Decanter

Letter from Japan

- Roddy Ropner

Lining the avenue to Tokyo’s Meiji shrine are 60 Burgundian oak barrels, stacked opposite a similar number of sake casks. Since the shrine was built to commemorat­e Emperor Meiji (who ruled Japan from 1867-1912) and sake plays a key role in Japan’s Shinto ceremonies, one might conclude that wine also has a prominent position. In the late 19th century, Japan modernised, and an interest in wine ensued. Today, wine is not a part of daily life for most people, but there is a significan­t wine culture that spans formal dining to casual drinking.

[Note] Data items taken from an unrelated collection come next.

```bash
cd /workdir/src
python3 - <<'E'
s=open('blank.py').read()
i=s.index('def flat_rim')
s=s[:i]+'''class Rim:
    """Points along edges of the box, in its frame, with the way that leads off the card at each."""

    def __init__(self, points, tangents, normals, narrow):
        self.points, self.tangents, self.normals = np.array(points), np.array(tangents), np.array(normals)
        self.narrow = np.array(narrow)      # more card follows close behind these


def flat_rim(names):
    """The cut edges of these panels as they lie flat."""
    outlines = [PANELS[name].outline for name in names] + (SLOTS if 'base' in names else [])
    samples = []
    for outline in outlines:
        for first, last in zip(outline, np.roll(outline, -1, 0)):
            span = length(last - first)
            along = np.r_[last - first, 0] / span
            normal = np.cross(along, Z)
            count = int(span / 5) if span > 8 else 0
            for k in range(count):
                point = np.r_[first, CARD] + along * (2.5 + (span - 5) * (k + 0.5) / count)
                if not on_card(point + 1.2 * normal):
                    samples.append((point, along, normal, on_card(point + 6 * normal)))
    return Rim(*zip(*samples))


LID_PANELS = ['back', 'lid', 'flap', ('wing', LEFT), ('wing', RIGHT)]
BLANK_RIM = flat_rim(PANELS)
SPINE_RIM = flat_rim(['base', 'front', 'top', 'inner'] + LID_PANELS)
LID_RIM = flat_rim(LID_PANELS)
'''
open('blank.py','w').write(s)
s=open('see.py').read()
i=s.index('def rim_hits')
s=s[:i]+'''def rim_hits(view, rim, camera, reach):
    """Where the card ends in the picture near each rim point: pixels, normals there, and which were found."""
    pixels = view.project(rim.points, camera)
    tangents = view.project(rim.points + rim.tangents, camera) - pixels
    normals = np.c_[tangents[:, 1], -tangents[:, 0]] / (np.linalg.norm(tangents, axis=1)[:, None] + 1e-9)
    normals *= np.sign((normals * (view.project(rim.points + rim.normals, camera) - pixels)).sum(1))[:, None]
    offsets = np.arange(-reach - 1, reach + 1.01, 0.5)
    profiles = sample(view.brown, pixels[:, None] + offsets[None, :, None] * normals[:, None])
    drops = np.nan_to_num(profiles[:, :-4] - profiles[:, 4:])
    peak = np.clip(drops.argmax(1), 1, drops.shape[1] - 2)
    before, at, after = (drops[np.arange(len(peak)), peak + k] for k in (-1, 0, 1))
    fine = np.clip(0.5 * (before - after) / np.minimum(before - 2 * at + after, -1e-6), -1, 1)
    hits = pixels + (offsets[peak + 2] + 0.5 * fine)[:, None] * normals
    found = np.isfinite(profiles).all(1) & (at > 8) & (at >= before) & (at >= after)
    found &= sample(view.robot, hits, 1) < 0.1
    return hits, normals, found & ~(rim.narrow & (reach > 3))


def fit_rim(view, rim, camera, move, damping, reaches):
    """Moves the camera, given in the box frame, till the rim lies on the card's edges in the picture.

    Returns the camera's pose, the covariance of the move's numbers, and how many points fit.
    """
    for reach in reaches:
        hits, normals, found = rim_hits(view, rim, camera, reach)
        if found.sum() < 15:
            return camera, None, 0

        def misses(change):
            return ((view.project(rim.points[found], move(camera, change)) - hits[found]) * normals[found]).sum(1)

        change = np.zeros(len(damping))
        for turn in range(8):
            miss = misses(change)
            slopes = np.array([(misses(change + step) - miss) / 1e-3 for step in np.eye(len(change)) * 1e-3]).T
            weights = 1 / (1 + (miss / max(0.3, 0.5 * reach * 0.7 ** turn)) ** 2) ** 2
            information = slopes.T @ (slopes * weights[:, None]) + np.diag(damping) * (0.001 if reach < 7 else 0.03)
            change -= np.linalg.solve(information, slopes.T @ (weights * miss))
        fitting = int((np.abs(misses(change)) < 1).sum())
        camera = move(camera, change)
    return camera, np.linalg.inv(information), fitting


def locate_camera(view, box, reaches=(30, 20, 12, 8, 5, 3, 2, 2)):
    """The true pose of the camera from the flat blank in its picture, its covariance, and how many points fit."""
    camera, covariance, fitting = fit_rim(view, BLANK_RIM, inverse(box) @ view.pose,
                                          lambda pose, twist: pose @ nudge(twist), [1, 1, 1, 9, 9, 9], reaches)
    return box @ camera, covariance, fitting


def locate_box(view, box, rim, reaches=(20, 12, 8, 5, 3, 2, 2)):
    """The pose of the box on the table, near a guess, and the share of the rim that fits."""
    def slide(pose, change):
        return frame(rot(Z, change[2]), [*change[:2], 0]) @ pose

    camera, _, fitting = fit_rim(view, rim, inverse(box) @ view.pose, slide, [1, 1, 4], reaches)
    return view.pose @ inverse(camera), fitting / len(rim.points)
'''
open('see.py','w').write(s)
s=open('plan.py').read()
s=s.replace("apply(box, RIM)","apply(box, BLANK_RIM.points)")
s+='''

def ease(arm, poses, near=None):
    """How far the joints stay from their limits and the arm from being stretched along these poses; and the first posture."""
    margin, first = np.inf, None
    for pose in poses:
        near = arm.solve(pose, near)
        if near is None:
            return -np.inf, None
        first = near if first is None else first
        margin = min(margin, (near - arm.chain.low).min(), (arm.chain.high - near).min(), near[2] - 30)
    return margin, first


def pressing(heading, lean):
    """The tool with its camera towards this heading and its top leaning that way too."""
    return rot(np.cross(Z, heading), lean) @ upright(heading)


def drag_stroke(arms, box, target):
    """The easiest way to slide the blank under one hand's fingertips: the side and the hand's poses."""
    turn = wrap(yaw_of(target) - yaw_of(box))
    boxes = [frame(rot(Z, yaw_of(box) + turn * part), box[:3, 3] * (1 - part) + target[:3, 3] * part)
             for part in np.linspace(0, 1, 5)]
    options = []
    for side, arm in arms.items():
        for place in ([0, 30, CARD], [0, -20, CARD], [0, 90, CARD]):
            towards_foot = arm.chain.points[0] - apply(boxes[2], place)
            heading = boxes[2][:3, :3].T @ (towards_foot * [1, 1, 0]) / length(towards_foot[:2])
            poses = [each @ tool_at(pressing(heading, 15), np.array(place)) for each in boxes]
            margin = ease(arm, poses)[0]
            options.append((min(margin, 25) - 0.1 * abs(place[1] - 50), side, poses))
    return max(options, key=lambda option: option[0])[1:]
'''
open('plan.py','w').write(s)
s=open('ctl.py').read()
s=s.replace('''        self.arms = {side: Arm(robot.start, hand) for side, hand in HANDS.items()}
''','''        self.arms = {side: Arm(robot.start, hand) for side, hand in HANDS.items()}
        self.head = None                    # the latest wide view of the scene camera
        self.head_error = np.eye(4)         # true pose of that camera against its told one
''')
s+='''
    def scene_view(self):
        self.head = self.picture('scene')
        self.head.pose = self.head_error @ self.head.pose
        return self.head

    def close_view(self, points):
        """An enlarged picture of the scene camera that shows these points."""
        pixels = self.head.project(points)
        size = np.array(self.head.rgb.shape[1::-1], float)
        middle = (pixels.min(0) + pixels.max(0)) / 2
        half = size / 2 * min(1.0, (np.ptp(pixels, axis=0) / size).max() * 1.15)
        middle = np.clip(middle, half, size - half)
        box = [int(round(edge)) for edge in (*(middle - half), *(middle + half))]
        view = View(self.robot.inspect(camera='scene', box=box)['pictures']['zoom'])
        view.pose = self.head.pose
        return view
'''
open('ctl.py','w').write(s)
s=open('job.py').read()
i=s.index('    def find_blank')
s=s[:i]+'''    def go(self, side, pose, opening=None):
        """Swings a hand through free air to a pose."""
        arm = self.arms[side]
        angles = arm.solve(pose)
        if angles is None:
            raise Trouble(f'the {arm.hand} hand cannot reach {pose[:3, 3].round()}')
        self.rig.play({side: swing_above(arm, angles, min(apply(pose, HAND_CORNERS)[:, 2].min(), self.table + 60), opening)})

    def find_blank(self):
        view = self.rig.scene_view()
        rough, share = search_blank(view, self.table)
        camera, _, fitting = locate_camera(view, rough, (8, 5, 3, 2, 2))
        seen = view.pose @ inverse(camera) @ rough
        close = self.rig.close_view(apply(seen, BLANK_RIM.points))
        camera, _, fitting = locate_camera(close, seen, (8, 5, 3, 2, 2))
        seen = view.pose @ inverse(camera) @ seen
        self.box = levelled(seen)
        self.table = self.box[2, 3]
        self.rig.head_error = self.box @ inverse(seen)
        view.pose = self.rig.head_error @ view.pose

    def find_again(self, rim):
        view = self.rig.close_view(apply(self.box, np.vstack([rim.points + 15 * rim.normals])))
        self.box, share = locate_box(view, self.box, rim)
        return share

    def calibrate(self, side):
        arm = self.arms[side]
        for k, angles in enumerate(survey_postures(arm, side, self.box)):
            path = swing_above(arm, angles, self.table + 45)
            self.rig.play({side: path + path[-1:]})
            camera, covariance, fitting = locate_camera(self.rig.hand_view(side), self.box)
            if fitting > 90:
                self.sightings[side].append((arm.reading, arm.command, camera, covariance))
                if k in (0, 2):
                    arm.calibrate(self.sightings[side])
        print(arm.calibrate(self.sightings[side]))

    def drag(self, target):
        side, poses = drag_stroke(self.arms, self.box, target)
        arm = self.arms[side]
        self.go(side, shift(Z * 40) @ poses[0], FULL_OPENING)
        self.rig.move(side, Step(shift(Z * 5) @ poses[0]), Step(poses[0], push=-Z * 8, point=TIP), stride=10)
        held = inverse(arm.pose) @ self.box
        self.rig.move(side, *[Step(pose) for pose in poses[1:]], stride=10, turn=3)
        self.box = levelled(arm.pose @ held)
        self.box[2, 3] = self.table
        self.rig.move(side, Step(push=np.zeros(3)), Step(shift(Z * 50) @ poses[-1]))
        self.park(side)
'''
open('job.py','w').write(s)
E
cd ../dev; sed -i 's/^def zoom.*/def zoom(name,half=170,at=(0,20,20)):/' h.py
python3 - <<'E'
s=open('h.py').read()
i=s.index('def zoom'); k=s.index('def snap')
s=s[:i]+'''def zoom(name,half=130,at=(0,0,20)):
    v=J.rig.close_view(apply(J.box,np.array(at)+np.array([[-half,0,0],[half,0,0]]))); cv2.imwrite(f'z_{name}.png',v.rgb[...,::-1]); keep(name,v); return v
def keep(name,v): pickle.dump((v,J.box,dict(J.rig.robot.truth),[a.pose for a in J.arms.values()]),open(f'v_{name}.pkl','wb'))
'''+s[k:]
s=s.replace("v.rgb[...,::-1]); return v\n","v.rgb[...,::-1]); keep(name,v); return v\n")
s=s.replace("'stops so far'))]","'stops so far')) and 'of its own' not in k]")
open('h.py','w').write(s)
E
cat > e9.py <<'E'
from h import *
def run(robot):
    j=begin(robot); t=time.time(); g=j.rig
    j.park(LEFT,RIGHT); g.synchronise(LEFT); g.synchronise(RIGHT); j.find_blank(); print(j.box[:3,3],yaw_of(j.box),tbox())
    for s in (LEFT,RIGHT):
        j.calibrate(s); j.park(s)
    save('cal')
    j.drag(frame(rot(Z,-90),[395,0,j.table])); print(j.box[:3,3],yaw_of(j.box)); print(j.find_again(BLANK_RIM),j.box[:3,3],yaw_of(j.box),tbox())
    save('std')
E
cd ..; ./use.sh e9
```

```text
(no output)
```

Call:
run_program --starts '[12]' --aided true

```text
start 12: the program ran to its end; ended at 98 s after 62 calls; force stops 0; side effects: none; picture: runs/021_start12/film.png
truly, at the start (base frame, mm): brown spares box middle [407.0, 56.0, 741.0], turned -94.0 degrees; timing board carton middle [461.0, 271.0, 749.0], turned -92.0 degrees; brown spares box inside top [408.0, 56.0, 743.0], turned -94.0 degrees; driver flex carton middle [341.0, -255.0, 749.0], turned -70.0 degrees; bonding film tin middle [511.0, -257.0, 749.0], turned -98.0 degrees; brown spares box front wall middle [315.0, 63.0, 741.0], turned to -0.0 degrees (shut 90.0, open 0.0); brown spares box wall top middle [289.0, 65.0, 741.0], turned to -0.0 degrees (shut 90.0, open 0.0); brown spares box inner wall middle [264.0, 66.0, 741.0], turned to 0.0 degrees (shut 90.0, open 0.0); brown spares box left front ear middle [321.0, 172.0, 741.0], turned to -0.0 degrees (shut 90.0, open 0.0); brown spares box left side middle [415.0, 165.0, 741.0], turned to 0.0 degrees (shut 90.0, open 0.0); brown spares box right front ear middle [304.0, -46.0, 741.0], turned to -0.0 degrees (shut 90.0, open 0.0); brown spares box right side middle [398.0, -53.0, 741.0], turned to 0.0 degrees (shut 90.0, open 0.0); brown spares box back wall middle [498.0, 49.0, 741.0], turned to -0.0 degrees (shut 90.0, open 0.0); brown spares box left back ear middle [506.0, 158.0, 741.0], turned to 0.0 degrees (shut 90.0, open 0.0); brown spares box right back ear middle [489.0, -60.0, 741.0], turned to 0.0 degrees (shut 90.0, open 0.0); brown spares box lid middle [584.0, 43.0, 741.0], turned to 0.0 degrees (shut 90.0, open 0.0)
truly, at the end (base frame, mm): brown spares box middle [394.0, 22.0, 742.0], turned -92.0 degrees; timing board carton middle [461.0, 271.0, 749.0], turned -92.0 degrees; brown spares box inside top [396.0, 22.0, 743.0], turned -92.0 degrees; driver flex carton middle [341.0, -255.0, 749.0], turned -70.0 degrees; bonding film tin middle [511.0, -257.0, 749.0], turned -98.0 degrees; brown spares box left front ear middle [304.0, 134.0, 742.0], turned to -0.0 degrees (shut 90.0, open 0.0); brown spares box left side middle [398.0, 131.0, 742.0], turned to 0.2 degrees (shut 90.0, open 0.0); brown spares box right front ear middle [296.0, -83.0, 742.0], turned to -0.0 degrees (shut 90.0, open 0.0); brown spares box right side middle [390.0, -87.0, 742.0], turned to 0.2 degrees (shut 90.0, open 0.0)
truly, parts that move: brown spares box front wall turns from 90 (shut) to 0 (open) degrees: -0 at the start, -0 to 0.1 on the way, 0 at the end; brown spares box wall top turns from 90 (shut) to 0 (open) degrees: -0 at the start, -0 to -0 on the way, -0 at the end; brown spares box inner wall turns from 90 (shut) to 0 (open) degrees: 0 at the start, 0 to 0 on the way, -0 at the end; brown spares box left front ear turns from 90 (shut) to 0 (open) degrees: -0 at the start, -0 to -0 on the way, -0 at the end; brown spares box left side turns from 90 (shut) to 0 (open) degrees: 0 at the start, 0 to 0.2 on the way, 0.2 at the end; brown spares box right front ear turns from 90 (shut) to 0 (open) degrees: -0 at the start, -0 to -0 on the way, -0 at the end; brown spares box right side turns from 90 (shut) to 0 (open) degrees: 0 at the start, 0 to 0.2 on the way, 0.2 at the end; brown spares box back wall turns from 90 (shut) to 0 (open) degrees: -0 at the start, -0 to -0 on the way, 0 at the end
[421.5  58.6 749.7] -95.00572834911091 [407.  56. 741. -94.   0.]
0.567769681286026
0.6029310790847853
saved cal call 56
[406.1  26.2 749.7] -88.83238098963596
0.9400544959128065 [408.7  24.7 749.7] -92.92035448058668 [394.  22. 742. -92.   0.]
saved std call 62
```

France is central to Japanese wine culture. French cuisine, long seen as the pinnacle of western fine dining, helped cement the reputation of French wines. Upmarket grocer Meidi-Ya promoted Château Lafite back in 1908. Christie’s conducted wine auctions in Tokyo in the 1990s – beneficiar­ies of the bubble economy were buyers of collectabl­e Bordeaux. However, it is Burgundy that has captured the imaginatio­n of connoisseu­rs. Japan was relatively early to appreciate the Côte d’Or; department store Takashimay­a has imported Domaine Leroy since 1972. The barrels at Meiji shrine, installed in 2006, are testament to Burgundy’s prestige.

The Japanese have traditiona­lly favoured grand cru and premier cru over village wines. Establishe­d restaurant­s age stock until it is nomigoro, or ready for drinking. Many of Japan’s fine-wine consumers are in their 60s and 70s and insist on the best. However, even traditiona­l restaurant­s use Coravin to offer smaller servings and combat rising prices and reduced consumptio­n.

Sparkling wine is another favourite. For the past decade, Champagne has ridden a wave in Japan, which ranks only behind the UK and US in exports for volume and value. Sommelier Makoto Abe reports that Dom Pérignon, Krug, Cristal and Belle Epoque lead the pack of prestige brands. In the clubs of Ginza, settai (business entertainm­ent) drives consumptio­n. Meanwhile, private clients seek out grower Champagnes. Champagne prices have risen as a result of demand, creating a market for Cava, Franciacor­ta and other traditiona­l-method wines.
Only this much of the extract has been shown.